Она согласится. Майк не натворит глупостей. И его мать ни о чем не узнает, потому что они будут держать помолвку в тайне. Год, два – сколько понадобится. Майки поймет, какая она, и сам передумает на ней жениться.
***
Майк не передумал.
Стоило ему увидеть Элали, его лицо озаряла улыбка. Он снова стал разговорчивым. Он без конца повторял: "Я так счастлив!"
Никого не удивляло, что он гуляет под руку с Элали и приглашает её танцевать. Она была воспитанницей в доме его родителей, а это нечто вроде сестры. Юноша проявляет галантность.Так казалось со стороны.
Обычно чужие прикосновения вызывали в Элали желание отпрянуть. Но в Майке всё еще было много от мальчика в полосатой пижаме, который приходил в её спаленку по ночам, чтобы рассказывать страшные истории о мертвецах. Элали прижималась к Майку – хотя истории ее забавляли, а не пугали, – потому что он явно наслаждался ролью храбреца. Она прижималась к нему и сейчас, потому что в его объятиях было уютно и безопасно. Прикосновения Майка напоминали прикосновения солнечного света.
Майк мечтал о том, о сём. То были юношеские глупости, однако Элали не мешала. Сама-то она вообще не умела мечтать о чем-то славном. Когда представляешь, что сбежишь из дома и бросишься с моста в реку, это ведь нехорошо, правда? Впрочем, рядом с Майком ее такие фантазии не посещали. Элали заглядывала в будущее, которое он рисовал, как в забавный роман. Конечно, она знала, что Майк вырастет из мечты, как вырос из матросского костюма, но было приятно подумать о чем-то хорошем для разнообразия. О свадебных колоколах, о том, как они с Майком будут путешествовать, о собственном доме, где никто не будет ею помыкать...

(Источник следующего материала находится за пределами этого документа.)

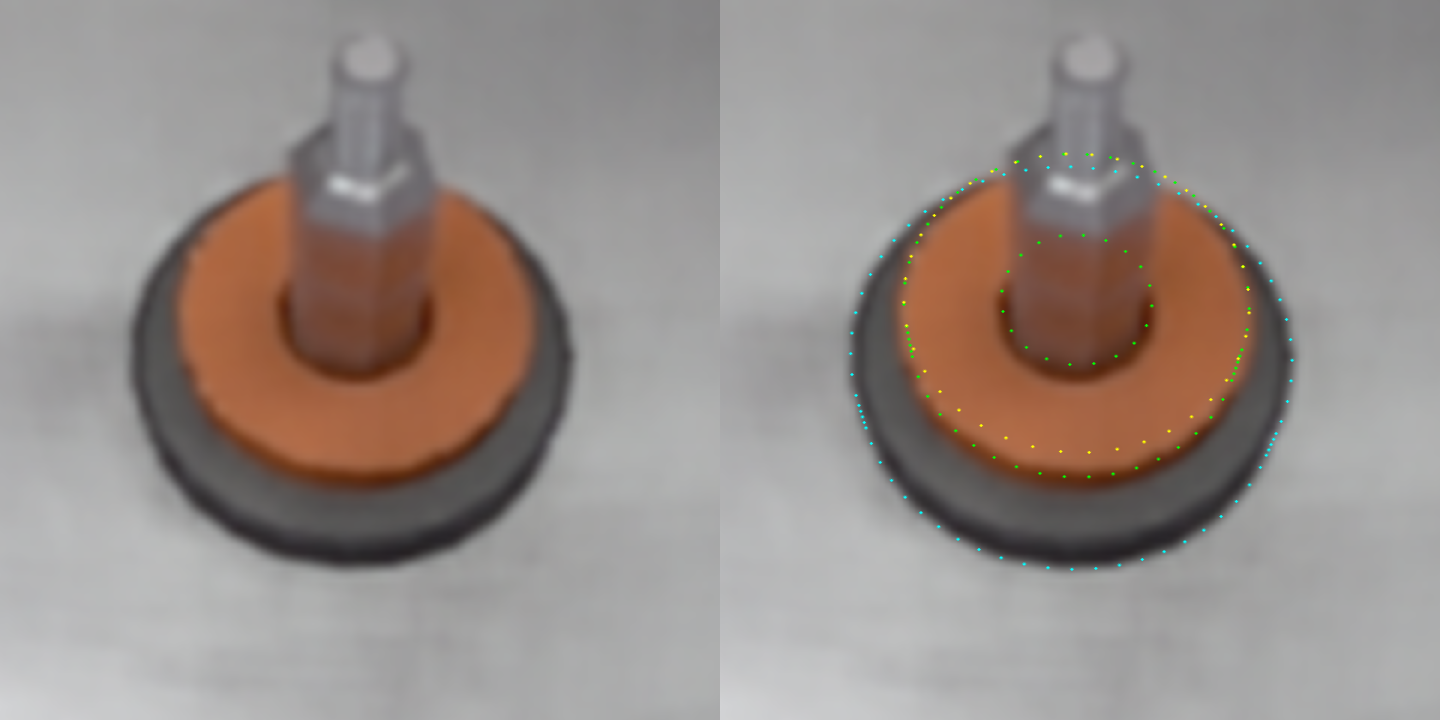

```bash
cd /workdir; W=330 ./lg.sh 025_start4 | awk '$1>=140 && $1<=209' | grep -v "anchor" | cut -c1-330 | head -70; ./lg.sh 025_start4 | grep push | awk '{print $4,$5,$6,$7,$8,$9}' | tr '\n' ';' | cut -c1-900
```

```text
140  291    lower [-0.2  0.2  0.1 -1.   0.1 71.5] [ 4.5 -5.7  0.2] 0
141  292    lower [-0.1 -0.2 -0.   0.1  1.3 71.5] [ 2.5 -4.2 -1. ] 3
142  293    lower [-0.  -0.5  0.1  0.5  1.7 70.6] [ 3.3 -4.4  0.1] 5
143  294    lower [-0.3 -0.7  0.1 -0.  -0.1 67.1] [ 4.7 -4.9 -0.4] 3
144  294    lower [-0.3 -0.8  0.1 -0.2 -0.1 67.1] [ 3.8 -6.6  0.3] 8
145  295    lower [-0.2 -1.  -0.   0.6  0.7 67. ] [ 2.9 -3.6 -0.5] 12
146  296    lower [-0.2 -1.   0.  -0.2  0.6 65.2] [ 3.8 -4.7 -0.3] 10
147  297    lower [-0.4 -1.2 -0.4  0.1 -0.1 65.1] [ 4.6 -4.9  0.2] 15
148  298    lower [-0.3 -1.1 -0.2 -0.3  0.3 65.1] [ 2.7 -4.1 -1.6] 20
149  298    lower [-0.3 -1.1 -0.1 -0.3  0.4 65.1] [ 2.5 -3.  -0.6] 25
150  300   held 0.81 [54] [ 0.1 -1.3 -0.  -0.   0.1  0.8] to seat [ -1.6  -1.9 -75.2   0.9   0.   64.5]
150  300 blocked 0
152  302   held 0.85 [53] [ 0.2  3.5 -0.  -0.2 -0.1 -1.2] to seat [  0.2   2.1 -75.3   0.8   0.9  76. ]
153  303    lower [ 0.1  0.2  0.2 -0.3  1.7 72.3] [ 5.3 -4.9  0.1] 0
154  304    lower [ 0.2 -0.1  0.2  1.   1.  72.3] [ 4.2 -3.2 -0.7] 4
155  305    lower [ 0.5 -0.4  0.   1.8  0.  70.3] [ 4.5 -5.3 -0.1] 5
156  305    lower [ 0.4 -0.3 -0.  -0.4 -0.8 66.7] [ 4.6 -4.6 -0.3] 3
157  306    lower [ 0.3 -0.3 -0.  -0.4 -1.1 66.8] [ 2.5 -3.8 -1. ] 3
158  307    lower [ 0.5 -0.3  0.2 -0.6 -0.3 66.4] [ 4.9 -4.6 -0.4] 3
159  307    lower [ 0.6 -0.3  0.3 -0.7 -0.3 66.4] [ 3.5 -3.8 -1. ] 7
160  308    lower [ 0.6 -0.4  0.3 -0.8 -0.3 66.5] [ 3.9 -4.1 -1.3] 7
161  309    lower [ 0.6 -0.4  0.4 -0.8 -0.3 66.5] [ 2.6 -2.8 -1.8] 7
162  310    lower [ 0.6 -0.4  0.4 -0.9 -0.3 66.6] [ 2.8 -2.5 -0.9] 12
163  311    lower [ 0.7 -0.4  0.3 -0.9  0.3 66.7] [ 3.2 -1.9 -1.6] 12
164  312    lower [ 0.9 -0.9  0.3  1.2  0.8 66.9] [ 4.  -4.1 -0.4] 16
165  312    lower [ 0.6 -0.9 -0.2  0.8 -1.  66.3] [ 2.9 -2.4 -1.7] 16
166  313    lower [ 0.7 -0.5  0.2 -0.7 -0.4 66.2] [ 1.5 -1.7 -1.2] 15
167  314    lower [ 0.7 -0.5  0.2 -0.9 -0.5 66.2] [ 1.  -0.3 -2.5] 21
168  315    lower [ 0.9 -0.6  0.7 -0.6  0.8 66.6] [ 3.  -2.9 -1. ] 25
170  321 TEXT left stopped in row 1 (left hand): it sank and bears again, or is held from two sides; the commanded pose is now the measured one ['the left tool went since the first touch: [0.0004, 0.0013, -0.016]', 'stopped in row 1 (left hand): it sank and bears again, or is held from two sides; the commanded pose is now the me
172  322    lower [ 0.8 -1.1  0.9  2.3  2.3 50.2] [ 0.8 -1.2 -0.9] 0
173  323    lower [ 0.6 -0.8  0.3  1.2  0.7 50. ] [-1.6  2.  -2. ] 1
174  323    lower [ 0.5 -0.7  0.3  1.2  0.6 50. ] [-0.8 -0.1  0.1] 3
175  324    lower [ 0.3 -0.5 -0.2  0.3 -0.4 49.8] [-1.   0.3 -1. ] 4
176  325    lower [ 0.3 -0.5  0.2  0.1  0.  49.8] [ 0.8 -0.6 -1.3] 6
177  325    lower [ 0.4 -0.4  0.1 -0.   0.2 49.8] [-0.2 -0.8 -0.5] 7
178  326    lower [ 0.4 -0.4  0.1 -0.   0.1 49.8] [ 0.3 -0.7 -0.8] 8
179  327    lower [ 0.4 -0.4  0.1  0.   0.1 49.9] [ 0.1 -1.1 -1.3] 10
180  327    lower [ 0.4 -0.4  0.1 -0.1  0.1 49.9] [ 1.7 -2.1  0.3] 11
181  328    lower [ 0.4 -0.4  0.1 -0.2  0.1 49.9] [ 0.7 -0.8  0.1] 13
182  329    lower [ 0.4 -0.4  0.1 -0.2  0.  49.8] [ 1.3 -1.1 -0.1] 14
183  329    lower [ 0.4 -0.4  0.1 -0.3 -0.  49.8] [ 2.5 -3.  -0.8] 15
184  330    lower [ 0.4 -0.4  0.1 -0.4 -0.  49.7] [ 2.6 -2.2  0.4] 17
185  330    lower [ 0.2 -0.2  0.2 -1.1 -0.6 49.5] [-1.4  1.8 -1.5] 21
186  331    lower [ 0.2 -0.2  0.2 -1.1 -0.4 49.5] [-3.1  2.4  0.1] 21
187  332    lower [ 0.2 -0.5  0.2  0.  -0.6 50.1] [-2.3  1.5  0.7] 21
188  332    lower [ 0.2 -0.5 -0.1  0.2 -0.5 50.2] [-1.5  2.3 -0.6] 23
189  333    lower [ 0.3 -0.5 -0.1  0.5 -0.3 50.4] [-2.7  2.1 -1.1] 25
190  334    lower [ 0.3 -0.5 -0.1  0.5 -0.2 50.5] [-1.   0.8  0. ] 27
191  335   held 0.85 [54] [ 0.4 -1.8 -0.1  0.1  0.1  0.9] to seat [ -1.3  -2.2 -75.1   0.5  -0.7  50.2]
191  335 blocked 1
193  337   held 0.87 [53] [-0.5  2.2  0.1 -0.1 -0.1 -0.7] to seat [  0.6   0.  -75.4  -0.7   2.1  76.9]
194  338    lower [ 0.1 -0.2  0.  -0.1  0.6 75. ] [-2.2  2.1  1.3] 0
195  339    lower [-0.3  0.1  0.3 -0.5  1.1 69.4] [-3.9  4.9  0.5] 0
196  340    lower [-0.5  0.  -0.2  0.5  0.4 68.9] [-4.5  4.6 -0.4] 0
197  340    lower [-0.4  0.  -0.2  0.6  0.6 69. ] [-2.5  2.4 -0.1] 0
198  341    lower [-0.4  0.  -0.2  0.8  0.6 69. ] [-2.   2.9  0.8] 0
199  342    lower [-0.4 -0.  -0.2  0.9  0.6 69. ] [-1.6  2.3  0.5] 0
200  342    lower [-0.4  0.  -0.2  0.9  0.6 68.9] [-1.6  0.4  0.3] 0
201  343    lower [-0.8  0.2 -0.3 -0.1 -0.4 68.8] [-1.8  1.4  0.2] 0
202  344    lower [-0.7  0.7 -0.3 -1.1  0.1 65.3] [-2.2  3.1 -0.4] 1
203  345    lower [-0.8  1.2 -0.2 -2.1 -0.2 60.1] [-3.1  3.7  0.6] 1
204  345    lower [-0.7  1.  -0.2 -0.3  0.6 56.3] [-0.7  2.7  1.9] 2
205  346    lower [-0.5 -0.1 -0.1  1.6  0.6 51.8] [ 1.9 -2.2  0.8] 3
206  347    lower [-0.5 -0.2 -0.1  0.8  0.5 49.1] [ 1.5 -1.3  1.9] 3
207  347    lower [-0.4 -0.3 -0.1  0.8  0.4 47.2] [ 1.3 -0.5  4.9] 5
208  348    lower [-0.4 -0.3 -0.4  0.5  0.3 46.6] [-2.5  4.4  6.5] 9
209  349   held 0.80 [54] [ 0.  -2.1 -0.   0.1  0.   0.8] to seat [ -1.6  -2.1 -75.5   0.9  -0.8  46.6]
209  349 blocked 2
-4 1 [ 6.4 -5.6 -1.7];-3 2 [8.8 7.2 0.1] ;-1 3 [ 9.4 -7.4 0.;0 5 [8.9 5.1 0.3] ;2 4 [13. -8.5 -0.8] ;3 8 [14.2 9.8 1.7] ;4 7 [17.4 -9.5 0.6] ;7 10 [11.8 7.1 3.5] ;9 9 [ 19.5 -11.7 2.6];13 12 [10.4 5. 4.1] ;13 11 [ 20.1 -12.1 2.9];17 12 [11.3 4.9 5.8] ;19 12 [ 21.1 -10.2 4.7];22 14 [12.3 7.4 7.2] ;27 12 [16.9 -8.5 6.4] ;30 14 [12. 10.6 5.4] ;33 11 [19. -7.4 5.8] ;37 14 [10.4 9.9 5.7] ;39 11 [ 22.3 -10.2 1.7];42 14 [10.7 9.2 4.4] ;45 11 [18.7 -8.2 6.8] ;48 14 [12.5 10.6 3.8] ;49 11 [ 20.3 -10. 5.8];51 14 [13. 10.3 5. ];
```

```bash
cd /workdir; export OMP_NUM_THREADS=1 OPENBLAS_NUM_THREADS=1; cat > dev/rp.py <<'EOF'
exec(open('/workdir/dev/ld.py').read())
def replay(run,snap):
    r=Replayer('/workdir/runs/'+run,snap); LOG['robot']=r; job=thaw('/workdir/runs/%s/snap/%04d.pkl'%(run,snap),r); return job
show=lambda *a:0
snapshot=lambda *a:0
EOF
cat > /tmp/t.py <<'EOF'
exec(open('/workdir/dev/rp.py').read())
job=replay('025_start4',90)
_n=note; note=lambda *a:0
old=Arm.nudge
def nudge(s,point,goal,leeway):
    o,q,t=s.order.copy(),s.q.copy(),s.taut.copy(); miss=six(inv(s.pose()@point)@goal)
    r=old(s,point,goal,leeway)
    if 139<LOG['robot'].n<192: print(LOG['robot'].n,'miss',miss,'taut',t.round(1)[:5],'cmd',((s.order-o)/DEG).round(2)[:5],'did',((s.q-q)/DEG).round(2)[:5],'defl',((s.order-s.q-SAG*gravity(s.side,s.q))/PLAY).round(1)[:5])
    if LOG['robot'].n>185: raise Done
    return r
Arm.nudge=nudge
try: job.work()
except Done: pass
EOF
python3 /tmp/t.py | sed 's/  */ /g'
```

Элали давно сбежала бы от Белроузов, но она не умела жить одна. Она и со знакомыми людьми чувствовала себя не в своей тарелке, а незнакомцы её пугали. Она не понимала, чего от неё ждут. Не понимала, какие чувства прячутся за словами и поступками. Но Майки – у него чувства на лице. Он пел о них. Говорил о них. Он запросто ладил с людьми. Когда Элали болела, он брал ее зеркальце и пускал по одеялу солнечных зайчиков, а еще читал ей вслух рассказы Эдгара Алана По.
Поэтому Элали тогда поступила нехорошо.
Вечером к ней постучали. Элали похолодела – на пороге показалась миссис Б., а в руках у нее был злополучный дневник. "Это ради твоего же блага, девочка!" Вором оказался старший брат Майка. Если бы Элали не была калекой, она бы догадалась, что навязчивое внимание и покровительственный тон Джорджа – не проявление братской заботы. Но для оправданий было слишком поздно... По раскаленному лицу миссис Б. было понятно, что она всё знает. Про ненависть Элали к врагу, про увечье, про фантазии о реке. Миссис Б. сказала, что завтра Элали поедет в хорошее место, где за ней присмотрят.
Вот почему Элали в ту ночь сбежала с Майком, хотя и знала: он никогда не обретет счастья. Рядом с Майком она не думала про мост и реку. Рядом с Майком она чувствовала себя почти нормальной. Но это ведь не то, о чем все мечтают, правда?